It is very unlikely that the ice cracked the cold plate, because the ice builds up from the plate surface outward as water condenses on it and freezes. In order to generate any force on the plate you would need to start with a volume of liquid water which could freeze and expand. There is no place on the plate that would hold a puddle of water big enough to do this.
I can imagine a scenario involving melting, refreezing, and trapped water that could theoretically put pressure on the plate but it seems about as likely as a small meteorite crashing into the fridge. Which come to think of it sounds like the best thing that could happen to it.
Really, the only way a cold plate or freezer coil ever gets physically damaged is by the user attempting to physically remove the ice buildup with a pointy tool.
If the cold plate did spring a leak, the particular dangers depend on the type of refrigerant, but practically speaking, you are not likely to be badly harmed by a leaking home refrigerator, no matter how cheap it is.
Quote from a worksafe site http://www2.worksafebc.com/i/posters/2013/ws_13_10.html:
"Some refrigerants, such as ammonia, are very toxic. They are defined as toxic process gases under Part 6 of the Occupational Health and Safety Regulation. Other refrigerants, known under the trade name Freon, are non-toxic. These include refrigerants such as R-22 and R-410A."
The good news is: your fridge is noisy so it must have a compressor, so it probably uses R-410A instead of ammonia. The bad news is: your fridge is noisy so it is probably about to become TU very soon.
If your fridge leaked at the cold plate, and if the refrigerant was toxic, and if some of the toxic refrigerant was trapped in the ice buildup, the ice might become toxic. You don't need to worry about this because since (a) R-410A is not toxic, and (b) you are not stupid enough to eat the ice buildup from a cheap refrigerator.
To answer the question you didn't quite ask, the thing is likely just completely worn out.
If the box has been slowly getting warmer then ice buildup could be the cause. You could try unplugging it and letting the ice melt (takes maybe 12 hours) and then plugging it in again to see if the cold plate even gets cold anymore.
But if the failure to cool was sudden, then the plumbing has sprung a leak or the compressor has packed in. Or both. What often happens to a refrigerator is this. The circulating fluid contains not only refrigerant but also lubricant for the compressor. A slow leak reduces the pressure in the system until very little heat is pumped, and very little fluid is circulated. The compressor is forced to work longer and harder with less lubrication and eventually burns out its seals or just breaks.
My rule for deciding to fix or discard is this. If the failure was characterized by a long slow decline followed by a complete failure, junk the fridge and replace it. If it failed suddenly without warning, turn it off so it doesn't tear itself up. then try to fix it.
Best Answer
Test the compressor
Your compressor is going to look something like this
To test the windings, you'll first have to remove the "box" where the wires connect.
WARNING: There's likely a capacitor in here. Take care not to let the capacitor discharge into you.
Once you've go that out of the way, you should see three pins/terminals. They'll typically be arranged in a triangular pattern.
One terminal will be start, one will be run, and the other will be common. To determine if the windings are still good, you'll simply test the resistance between each terminal.
NOTE: Your readings may vary.
You should end up with something like this.
This tells me that the top pin is common, the lower left is start, and the lower right is run. It also tells me the compressor is still good. The reading from start, to run should always be the largest reading. The readings between start and common, and run and common should total up to the reading from start to run.
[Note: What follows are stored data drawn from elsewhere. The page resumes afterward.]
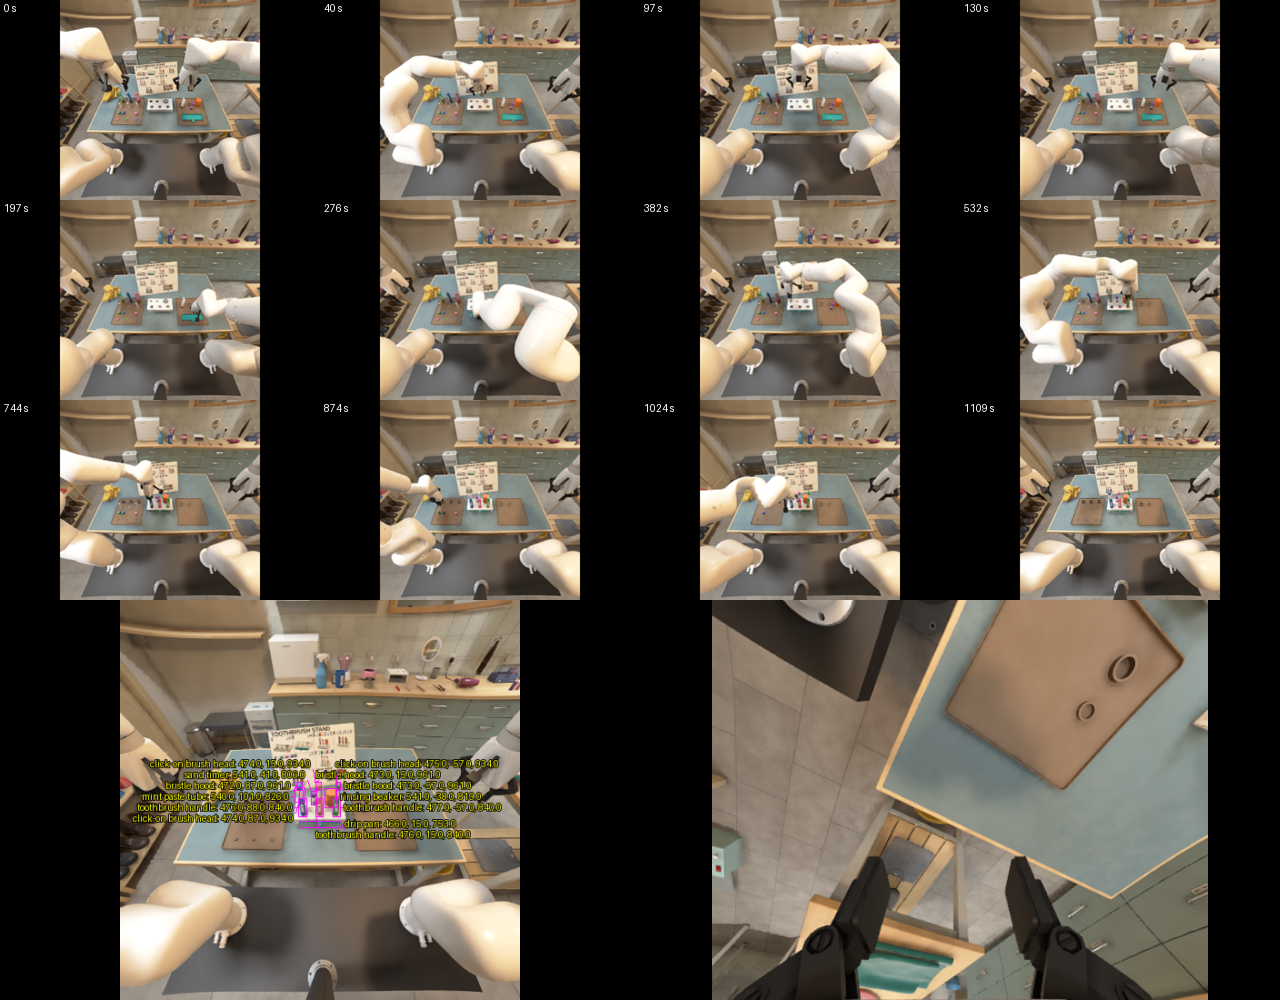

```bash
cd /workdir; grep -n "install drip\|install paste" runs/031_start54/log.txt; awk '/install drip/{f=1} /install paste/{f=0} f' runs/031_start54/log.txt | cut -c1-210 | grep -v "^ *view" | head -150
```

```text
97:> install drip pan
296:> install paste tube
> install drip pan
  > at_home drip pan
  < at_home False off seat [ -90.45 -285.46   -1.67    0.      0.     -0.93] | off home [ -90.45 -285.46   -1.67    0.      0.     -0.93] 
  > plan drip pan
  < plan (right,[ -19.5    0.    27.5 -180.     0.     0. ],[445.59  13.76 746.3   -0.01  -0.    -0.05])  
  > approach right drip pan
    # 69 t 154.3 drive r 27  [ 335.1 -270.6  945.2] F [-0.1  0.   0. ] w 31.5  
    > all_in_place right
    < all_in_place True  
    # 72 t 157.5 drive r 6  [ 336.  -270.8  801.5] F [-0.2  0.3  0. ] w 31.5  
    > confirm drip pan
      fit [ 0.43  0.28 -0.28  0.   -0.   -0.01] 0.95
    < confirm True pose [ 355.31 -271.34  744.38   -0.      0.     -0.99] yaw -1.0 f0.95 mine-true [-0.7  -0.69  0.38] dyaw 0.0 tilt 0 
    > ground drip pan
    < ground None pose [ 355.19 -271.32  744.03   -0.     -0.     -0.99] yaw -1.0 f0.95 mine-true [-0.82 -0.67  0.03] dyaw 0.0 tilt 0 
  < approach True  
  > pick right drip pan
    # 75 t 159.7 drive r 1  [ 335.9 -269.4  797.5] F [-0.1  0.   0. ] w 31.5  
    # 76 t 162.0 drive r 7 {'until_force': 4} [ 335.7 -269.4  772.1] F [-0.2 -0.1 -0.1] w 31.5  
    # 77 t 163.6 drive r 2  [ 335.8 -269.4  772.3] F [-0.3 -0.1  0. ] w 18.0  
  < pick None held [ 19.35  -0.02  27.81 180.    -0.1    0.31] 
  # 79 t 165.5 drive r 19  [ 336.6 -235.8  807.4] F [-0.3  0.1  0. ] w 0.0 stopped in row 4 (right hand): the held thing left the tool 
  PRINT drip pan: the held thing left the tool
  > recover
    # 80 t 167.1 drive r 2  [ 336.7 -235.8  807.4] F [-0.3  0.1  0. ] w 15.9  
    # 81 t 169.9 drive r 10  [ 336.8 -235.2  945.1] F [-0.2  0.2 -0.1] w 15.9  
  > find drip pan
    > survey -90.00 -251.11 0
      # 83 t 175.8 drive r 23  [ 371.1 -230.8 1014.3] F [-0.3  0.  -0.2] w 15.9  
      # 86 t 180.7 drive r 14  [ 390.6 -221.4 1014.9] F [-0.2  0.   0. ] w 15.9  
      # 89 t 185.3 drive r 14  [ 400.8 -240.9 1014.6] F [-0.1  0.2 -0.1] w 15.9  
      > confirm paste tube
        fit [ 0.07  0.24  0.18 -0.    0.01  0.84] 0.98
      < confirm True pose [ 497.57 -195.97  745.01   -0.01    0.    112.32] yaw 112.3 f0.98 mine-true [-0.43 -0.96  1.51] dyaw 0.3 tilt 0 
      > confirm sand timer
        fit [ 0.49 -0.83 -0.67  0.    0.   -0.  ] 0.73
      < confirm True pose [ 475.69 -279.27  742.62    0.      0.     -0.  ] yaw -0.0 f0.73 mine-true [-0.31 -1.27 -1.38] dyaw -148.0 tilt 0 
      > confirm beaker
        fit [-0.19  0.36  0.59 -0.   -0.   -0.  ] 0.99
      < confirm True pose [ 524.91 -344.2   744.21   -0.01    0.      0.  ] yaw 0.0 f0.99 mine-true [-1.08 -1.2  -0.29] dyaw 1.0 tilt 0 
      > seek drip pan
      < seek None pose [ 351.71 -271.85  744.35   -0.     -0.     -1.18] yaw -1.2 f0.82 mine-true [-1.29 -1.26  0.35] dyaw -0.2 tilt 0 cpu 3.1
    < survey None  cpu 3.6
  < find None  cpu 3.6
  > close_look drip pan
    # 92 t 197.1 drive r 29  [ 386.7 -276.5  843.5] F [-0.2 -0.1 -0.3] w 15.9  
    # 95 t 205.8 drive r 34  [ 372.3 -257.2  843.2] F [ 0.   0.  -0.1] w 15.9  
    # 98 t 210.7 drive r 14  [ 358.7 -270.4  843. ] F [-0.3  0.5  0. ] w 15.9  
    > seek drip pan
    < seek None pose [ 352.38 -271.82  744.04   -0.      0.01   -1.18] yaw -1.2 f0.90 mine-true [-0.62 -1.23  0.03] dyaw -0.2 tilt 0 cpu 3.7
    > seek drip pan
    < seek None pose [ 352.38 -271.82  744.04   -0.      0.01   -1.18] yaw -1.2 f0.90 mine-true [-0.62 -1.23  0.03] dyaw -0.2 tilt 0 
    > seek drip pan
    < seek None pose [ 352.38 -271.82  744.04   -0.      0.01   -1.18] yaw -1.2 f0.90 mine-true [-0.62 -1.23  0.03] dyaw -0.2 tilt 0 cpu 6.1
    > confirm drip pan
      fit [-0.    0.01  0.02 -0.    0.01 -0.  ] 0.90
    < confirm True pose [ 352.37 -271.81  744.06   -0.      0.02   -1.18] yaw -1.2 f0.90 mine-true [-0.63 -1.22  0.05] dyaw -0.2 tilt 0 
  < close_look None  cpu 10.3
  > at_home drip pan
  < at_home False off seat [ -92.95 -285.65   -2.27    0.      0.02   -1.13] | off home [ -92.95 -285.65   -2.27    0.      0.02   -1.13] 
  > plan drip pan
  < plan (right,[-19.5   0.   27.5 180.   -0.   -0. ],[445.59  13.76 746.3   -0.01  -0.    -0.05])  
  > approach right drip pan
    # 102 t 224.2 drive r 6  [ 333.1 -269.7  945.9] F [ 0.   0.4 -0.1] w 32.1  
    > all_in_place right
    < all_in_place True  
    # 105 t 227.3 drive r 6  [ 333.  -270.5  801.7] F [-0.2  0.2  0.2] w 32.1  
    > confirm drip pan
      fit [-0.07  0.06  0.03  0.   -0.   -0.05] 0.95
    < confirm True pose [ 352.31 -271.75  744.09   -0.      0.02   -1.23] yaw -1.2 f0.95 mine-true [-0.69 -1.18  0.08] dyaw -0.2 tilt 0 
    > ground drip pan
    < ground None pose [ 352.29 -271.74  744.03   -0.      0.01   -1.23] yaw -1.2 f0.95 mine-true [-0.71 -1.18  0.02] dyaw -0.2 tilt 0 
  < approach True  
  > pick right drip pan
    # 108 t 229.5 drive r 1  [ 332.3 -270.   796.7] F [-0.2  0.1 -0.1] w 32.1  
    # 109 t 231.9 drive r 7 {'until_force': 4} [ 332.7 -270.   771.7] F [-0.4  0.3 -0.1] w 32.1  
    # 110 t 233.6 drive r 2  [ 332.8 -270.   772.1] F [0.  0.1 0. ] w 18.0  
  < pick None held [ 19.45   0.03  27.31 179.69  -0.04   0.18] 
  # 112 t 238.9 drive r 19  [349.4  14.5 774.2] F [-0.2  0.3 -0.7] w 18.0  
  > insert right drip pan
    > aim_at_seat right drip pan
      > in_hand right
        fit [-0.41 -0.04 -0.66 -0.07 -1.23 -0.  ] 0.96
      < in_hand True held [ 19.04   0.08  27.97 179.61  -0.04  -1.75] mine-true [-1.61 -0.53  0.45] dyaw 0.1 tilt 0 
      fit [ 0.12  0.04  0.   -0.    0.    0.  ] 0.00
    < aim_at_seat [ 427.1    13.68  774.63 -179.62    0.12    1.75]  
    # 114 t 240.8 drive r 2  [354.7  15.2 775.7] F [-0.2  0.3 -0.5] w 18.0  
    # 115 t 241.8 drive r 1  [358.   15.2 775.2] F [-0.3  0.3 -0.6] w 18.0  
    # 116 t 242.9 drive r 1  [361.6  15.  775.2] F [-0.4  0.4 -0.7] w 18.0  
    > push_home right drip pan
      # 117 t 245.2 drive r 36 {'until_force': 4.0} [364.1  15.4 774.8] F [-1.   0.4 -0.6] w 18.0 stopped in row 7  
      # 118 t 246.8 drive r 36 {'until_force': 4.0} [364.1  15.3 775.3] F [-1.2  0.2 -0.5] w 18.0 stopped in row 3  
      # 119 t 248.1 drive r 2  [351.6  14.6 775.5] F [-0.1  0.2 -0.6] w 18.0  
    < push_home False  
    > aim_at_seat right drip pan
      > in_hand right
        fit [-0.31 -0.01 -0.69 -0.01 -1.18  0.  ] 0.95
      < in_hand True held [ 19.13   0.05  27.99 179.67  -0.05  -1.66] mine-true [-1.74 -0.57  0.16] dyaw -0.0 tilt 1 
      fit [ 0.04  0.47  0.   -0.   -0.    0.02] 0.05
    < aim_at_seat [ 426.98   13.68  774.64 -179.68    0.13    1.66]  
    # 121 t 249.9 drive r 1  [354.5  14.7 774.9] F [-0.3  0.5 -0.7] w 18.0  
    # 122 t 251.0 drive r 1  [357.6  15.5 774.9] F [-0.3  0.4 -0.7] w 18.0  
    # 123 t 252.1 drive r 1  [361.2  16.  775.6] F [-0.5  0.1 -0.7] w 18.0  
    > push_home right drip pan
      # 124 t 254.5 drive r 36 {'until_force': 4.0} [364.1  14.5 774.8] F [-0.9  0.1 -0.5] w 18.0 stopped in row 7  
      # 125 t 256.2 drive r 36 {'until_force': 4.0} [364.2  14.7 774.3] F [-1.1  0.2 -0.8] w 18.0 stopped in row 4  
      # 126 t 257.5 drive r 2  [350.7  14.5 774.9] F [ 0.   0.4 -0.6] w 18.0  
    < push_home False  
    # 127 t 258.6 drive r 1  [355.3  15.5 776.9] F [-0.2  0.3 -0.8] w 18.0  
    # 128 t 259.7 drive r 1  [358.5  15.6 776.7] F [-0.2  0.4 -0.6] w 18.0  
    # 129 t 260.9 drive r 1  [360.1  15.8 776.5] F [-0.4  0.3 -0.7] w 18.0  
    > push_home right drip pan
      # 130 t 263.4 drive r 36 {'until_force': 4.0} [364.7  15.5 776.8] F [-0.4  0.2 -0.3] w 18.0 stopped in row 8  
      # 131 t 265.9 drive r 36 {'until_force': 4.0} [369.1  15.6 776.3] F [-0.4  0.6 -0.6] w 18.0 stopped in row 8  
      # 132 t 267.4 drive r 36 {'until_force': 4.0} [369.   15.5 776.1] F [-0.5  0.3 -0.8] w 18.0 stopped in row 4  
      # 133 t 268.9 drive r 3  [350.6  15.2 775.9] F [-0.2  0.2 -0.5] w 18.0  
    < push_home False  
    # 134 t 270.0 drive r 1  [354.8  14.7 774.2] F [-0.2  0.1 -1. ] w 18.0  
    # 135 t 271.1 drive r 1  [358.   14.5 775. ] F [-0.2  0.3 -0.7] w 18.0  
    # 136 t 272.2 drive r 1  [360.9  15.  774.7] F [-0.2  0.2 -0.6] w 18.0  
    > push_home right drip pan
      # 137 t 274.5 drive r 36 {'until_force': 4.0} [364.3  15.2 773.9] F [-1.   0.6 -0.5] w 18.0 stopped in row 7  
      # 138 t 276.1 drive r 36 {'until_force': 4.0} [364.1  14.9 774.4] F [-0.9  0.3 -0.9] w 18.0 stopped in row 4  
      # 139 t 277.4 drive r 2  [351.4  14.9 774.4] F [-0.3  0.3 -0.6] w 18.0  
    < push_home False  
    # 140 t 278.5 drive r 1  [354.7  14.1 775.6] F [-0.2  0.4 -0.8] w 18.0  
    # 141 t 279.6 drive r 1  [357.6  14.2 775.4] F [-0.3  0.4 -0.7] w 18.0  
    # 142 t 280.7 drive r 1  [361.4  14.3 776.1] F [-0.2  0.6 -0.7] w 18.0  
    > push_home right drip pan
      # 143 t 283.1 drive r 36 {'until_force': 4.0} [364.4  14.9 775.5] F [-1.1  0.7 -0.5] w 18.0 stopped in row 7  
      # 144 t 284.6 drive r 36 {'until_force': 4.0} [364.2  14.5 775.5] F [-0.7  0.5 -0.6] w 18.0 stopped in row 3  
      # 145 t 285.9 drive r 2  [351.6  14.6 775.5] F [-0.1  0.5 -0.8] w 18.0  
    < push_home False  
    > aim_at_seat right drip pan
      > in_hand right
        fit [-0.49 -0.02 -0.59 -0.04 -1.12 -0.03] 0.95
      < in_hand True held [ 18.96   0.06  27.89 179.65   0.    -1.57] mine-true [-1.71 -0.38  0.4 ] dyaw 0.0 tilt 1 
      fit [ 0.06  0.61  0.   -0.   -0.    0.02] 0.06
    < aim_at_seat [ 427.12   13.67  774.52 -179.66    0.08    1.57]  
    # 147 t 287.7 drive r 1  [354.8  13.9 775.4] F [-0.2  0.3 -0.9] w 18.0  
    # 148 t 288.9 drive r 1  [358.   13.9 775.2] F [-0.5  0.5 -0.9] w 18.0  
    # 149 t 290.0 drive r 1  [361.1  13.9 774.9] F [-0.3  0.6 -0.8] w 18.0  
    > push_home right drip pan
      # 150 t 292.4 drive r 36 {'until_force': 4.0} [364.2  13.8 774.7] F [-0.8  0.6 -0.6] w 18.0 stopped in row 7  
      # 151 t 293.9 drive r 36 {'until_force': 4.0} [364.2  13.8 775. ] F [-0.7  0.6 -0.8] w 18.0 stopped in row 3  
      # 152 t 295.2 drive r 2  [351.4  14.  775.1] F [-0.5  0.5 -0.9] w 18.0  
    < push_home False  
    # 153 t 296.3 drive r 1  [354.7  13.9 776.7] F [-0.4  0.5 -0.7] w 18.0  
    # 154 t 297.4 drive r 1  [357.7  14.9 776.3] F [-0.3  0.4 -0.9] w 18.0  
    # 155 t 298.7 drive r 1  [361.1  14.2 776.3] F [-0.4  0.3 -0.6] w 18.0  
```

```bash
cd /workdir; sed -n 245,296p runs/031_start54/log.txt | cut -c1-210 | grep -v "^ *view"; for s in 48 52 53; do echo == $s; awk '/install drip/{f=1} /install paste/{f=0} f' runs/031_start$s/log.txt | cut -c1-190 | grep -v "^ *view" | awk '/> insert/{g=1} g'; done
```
If the values are way off, or you get infinite resistance between the pins, replace the compressor.
If the compressor checks out, you'll want to make sure it's getting power.
Check the power to the compressor
After reassembling the compressor, plug the refrigerator back in. Set the refrigerator to a setting that should cause the compressor to come on. Using a multimeter set to volts AC (VAC), carefully probe the two wires connected to the compressor. You should measure ~120 volts.
If you get the proper reading, you'll likely have to replace the relay and/or capacitor. If you don't get ~120 V, the problem is in the control circuitry.
Mechanical failure
If everything checks out, there's still the possibility that the compressor is seized. In which case, you'll have to replace the compressor.